Appellant's insistence that the indictment fails to allege what county the offense was committed in, is incorrect. We do not think the court *38 erred in refusing to charge that possession alone was not sufficient to authorize a conviction in this case. In the first place we do not think the charge a proper one. Furthermore, the record before us shows circumstances other than recent possession going to demonstrate the guilt of appellant.
We find no bill of exceptions in the record and the evidence amply supports the verdict, and the judgment is in all things affirmed.
Affirmed.
Addendum
This case was affirmed by us on a previous day of this term. It now comes before us on a motion for rehearing.

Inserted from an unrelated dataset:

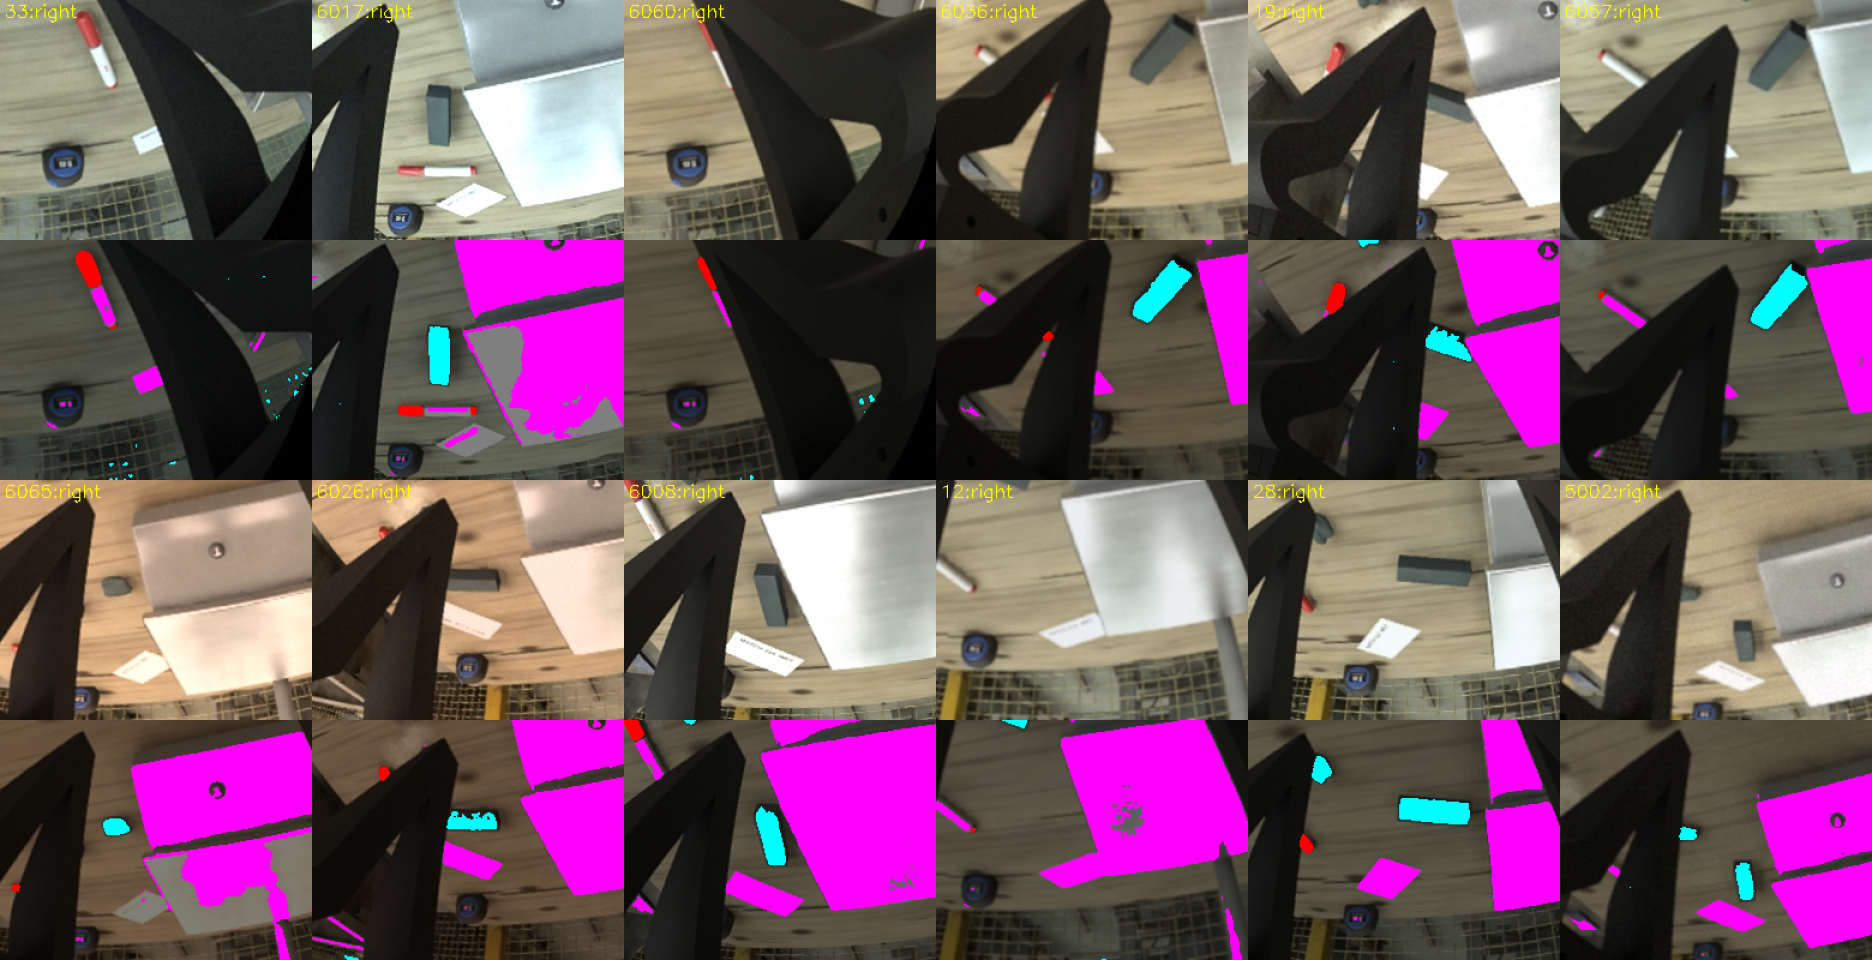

In the original opinion we overlooked appellant's insistence that the court erred in not charging upon the law of circumstantial evidence. We now hold that a charge on circumstantial evidence should have been given. There was no witness to the taking of the animal. The possession by defendant and other circumstances alone were relied upon to convict him. This being true, the decisions of this court hold that the trial court should charge on the law of circumstantial evidence. See Hyden v. State, 31 Tex.Crim. Rep.; McCamant v. State, 37 S.W. Rep., 437; Taylor v. State, 27 Texas Crim. App., 463; Schultz v. State, 30 Texas Crim. App., 94. It follows, therefore, that the affirmance of this case was erroneous, and the motion for rehearing is granted, and the judgment is now reversed and the cause is remanded.
Reversed and remanded.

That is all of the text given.